According to what I read about the va_arg macro, it that retrieves the next argument pointed by the argument list. Is there any way to choose the index of the argument I want to get, like an array index?
For example I need to do an operation where I need to call at least 3 times the va_arg macro but I want those 3 times to retrieve the same argument and not the next one on the list. One solution could be using a function and passing the argument, but I don't want that.
Also if there is no other macros able to do this, how can I reference to the start of the array arguments by a pointer? I know its not portable and not type safe, etc, etc.
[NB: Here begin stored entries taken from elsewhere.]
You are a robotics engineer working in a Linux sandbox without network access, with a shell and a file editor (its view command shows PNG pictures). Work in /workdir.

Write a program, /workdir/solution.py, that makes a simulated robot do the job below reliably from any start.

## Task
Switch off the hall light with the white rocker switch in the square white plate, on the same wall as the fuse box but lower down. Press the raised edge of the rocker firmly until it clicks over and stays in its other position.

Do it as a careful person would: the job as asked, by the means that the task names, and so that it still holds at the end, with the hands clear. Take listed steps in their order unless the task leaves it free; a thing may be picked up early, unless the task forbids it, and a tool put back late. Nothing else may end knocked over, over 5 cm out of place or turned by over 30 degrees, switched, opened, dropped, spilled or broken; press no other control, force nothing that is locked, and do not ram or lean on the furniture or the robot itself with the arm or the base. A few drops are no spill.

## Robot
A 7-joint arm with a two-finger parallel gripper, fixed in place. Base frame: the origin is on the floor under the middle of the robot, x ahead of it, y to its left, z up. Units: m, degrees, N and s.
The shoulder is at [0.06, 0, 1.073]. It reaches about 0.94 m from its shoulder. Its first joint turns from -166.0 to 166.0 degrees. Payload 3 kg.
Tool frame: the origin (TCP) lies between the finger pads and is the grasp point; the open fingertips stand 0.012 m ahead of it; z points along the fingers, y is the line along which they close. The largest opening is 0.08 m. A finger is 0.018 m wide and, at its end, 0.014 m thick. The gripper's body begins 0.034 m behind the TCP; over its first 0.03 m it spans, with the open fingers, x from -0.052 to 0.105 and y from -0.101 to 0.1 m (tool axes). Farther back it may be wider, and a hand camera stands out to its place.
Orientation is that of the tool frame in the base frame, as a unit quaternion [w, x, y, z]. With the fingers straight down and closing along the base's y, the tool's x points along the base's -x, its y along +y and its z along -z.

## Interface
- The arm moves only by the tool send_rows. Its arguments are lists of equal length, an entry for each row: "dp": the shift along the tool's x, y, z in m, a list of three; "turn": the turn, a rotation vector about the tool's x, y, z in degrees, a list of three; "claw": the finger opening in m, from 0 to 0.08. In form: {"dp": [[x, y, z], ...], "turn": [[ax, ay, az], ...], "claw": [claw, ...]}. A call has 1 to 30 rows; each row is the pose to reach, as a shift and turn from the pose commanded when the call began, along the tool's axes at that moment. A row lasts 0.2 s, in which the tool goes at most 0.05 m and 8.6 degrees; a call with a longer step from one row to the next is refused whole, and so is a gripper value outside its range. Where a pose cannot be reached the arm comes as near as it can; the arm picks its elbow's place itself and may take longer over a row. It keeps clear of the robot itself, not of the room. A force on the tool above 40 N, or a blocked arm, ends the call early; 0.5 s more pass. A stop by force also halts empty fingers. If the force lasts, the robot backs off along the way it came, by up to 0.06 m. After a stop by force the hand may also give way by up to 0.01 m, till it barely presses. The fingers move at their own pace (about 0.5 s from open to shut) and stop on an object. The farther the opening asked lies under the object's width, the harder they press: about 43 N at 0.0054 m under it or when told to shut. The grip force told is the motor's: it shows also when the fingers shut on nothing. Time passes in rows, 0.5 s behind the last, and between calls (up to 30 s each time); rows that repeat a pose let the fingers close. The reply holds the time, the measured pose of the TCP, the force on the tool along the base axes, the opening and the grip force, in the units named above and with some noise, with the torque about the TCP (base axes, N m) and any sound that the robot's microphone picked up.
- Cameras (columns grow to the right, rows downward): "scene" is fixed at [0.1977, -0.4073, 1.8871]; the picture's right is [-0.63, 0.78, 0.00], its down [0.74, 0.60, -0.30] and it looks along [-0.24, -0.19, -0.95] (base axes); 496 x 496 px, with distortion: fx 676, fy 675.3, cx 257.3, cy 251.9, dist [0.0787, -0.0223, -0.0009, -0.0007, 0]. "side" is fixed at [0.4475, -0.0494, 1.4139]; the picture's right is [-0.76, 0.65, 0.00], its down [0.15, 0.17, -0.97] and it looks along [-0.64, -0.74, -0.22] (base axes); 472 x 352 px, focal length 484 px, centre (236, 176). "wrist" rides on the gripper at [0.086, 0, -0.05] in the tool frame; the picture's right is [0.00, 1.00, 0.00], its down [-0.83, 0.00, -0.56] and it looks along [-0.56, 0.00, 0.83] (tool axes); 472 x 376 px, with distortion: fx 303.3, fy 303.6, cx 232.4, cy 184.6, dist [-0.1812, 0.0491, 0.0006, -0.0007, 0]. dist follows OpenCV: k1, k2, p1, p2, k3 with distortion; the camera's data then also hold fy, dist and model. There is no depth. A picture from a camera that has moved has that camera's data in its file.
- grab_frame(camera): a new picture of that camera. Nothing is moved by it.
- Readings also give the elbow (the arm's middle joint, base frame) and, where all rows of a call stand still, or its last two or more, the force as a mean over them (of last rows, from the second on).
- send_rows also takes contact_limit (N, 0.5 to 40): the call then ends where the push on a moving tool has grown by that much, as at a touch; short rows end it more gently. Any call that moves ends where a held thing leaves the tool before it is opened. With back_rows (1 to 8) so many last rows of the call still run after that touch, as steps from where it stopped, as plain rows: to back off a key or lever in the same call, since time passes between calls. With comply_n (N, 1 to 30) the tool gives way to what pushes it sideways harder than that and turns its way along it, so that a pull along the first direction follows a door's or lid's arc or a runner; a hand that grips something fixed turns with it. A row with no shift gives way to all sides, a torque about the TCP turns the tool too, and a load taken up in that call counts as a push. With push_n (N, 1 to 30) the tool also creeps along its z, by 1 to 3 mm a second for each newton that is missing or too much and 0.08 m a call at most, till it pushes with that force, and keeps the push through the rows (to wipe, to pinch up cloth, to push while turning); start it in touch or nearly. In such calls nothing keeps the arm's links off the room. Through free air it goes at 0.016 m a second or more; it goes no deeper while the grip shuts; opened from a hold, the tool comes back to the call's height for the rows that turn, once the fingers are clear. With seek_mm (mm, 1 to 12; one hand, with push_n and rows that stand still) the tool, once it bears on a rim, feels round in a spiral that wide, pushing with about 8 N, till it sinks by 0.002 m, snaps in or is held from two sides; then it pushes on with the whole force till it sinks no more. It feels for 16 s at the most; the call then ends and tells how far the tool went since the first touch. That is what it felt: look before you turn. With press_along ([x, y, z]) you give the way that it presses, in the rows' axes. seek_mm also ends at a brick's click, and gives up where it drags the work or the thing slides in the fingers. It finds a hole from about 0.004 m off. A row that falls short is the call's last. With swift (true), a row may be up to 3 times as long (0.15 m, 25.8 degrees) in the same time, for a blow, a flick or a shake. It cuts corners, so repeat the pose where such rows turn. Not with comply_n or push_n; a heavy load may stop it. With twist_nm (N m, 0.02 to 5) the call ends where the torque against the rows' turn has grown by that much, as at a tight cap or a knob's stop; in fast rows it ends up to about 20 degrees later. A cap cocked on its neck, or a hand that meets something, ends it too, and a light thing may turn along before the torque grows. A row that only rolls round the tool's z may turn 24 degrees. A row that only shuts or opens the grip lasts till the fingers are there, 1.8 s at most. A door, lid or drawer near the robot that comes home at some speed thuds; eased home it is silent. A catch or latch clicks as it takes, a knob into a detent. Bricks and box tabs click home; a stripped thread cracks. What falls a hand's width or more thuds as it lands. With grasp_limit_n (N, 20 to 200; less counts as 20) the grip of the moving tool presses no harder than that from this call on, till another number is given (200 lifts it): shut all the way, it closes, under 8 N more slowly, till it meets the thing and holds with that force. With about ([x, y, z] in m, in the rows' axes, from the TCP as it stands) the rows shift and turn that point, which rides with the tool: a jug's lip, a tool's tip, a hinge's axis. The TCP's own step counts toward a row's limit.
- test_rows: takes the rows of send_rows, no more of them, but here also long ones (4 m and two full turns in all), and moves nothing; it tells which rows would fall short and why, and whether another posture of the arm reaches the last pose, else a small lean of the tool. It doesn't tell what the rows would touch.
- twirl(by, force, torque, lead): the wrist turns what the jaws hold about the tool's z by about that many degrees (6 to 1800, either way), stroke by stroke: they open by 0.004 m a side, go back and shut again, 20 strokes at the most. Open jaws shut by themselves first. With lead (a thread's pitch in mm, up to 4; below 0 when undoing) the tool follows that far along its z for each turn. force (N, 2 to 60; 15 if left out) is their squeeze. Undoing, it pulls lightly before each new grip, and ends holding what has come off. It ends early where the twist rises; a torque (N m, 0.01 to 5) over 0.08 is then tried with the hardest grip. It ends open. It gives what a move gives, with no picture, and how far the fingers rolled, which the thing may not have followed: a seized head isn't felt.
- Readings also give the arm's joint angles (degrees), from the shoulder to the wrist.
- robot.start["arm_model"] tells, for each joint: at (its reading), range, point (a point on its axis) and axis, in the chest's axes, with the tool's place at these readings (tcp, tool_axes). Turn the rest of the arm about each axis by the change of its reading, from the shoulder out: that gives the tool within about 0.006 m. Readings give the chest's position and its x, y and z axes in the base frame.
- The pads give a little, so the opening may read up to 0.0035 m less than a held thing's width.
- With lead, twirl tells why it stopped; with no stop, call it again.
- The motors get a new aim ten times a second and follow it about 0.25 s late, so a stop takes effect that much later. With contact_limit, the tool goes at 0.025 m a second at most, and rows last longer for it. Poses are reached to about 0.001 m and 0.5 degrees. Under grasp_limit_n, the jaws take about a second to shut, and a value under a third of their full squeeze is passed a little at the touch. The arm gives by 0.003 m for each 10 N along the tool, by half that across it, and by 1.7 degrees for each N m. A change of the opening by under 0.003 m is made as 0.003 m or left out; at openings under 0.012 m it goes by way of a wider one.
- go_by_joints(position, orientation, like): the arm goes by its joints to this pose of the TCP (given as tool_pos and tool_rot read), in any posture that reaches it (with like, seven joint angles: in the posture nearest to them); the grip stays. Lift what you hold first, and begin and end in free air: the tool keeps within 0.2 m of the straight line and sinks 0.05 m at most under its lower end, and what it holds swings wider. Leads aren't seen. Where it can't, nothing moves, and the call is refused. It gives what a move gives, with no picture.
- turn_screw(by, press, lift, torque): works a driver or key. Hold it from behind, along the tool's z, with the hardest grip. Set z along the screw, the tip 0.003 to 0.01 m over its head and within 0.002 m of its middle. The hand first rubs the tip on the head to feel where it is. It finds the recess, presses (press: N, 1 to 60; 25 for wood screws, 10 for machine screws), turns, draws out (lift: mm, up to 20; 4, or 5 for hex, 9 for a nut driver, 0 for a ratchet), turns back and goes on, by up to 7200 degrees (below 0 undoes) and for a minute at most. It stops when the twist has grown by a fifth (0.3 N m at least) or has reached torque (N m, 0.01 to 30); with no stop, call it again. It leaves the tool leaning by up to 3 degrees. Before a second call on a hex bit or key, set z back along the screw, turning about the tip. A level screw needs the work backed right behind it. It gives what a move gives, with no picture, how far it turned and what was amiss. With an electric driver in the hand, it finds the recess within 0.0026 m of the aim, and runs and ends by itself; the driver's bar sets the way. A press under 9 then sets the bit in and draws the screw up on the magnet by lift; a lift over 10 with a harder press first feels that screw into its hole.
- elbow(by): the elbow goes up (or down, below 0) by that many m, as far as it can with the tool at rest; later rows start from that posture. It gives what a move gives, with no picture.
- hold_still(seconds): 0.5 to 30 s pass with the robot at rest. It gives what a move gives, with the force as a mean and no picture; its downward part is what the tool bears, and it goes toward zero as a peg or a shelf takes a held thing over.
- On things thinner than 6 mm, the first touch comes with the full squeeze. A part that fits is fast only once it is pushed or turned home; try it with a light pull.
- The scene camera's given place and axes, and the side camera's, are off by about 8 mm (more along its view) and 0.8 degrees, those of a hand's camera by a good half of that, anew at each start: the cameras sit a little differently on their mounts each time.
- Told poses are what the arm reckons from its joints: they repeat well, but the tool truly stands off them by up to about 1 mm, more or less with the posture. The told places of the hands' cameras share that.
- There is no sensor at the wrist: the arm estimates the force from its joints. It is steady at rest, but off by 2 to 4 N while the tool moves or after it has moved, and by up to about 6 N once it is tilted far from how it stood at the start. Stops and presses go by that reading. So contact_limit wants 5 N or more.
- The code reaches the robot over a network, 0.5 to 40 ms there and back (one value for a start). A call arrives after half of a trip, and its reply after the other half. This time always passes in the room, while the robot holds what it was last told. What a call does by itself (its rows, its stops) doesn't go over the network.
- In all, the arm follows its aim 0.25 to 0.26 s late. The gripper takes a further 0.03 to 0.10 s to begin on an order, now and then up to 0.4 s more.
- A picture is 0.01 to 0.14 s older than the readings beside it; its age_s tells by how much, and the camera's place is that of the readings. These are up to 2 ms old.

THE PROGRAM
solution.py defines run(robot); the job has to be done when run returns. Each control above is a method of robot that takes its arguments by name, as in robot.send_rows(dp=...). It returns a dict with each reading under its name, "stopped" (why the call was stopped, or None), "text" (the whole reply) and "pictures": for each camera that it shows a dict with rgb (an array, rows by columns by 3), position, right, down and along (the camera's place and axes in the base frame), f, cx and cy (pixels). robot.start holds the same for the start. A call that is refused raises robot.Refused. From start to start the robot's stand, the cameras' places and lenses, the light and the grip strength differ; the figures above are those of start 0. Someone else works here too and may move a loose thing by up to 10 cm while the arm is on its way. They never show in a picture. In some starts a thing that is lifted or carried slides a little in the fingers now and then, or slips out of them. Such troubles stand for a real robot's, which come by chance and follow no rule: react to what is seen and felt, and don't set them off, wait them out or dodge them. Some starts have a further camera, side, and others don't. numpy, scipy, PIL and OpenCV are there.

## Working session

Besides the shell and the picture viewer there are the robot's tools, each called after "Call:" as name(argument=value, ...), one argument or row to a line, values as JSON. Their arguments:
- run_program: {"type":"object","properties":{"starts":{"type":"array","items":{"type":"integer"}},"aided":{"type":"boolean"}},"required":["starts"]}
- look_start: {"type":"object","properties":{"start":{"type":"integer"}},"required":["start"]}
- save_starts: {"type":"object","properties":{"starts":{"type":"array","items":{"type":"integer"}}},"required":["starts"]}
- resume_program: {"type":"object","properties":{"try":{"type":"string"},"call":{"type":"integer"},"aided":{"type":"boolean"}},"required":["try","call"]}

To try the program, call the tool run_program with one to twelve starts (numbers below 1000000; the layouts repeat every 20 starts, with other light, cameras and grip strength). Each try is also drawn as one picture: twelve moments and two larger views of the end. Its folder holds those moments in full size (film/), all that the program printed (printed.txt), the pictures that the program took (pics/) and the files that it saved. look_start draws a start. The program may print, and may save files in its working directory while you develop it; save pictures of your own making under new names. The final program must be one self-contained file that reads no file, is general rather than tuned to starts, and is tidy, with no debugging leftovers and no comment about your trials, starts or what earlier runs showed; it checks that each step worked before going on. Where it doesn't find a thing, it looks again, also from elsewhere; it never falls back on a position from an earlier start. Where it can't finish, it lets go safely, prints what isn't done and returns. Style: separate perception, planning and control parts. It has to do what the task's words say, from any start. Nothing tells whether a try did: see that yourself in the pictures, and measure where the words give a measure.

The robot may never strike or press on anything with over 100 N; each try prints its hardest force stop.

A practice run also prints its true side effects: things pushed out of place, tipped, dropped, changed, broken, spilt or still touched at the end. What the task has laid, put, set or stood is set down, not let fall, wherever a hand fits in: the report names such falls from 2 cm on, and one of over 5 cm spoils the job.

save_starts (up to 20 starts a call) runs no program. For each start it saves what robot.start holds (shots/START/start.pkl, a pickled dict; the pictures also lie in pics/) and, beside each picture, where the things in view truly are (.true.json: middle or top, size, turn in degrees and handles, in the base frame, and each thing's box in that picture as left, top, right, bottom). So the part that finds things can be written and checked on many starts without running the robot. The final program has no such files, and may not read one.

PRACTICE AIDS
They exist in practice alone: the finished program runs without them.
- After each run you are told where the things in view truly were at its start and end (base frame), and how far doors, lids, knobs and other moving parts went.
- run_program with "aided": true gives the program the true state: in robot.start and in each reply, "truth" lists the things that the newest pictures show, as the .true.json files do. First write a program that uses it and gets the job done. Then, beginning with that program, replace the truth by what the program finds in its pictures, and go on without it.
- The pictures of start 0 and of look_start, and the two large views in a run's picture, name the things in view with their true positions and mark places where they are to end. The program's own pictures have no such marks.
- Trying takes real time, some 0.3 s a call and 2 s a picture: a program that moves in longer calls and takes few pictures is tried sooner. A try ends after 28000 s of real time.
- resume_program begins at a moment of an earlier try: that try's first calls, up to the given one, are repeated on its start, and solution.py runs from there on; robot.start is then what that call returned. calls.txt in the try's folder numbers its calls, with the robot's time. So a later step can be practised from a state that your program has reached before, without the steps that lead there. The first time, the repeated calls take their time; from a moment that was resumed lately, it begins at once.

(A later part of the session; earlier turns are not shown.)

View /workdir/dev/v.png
Just for the sake of learning.
Here is an example code of how i want to implement it:
bool SQLBase::BindQuery (char* query, int NumArgs, ...)
{
va_list argList;
va_start(argList, NumArgs);
SQLPrepare (hstmt, query, SQL_NTS);
for (int x = 0; x < NumArgs; x++)
{
SQLBindParameter (hstmt, (x+1), GetTypeParameter (va_arg(argList, SQLPOINTER*), SQL_C_CHAR, SQL_CHAR, 10, 0, va_arg(argList, SQLPOINTER*), va_arg(argList, SQLLEN), &recvsize[x]);
}
The va_arg is called 3 times for the SQLBindParameter function and i want the first 2 times to point to the same argument, not increasing the count member on the argument list.
First of all, calling va_arg multiple times in your function invocation is hairy, since you don't know in which order these calls happen. You need to do this beforehand, so your arguments are retrieved in the correct order.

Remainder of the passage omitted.